Economic Trends for Manufacturers

Tracking Current Economic Indicators and Analyzing Data that Impacts the Industry

Manufacturing expansion, we hardly knew you. The uncertainty of global trade, along with the reemergence of inflation concerns, has thrown the ISM’s Purchasing Managers Index back into contraction territory two months in a row now, after two months of expansion earlier this year. That means since October 2022, we’ve only seen two months with a manufacturing PMI of 50 or above.

Note: While ISM’s index shows manufacturing continuing to struggle, it also shows the overall economy in expansion territory ever since May 2020. And although the buzz continues around the uncertainty based on the administration’s trade policies, a number of reputable institutions are lowering their expectations for a recession this year. JPMorgan and Morgan Stanley both say that probability has now dropped below 50%. Despite trade tensions currently easing, concerns about the fiscal health of the U.S. (culminating in Moody’s sovereign credit rating downgrade) are adding new pressures on the economy.

Speaking of the reemergence of inflation concerns: We saw consumer prices increase 0.2% in April and 2.3% over the past 12 months. That said, Goldman Sachs economists have increased their forecasts for inflation in 2025 and 2026 based on an expected increase in personal consumption expenditures.

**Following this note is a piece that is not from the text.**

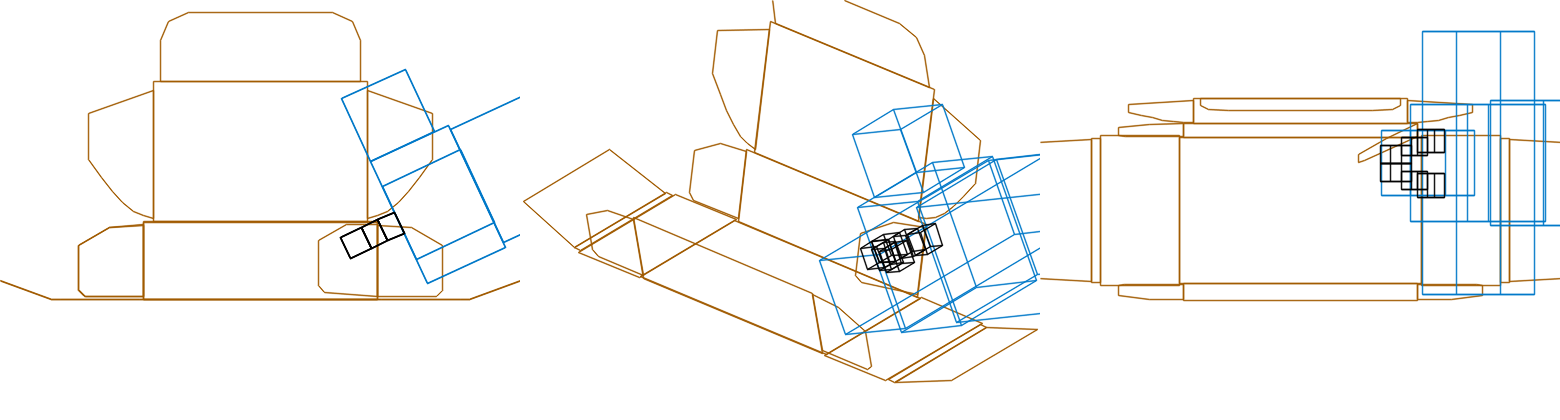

A key concern for manufacturers regarding a recurrence of inflation is how to manage cost increases. During the pandemic’s supply chain crisis there was some flexibility for producers to pass along cost increases, yet there may be limits to that this time around. Wholesale prices decreased 0.5% in April and the cost of imports is expected to increase over the coming months. Manufacturers will be walking a tightrope between absorbing and passing along the higher costs.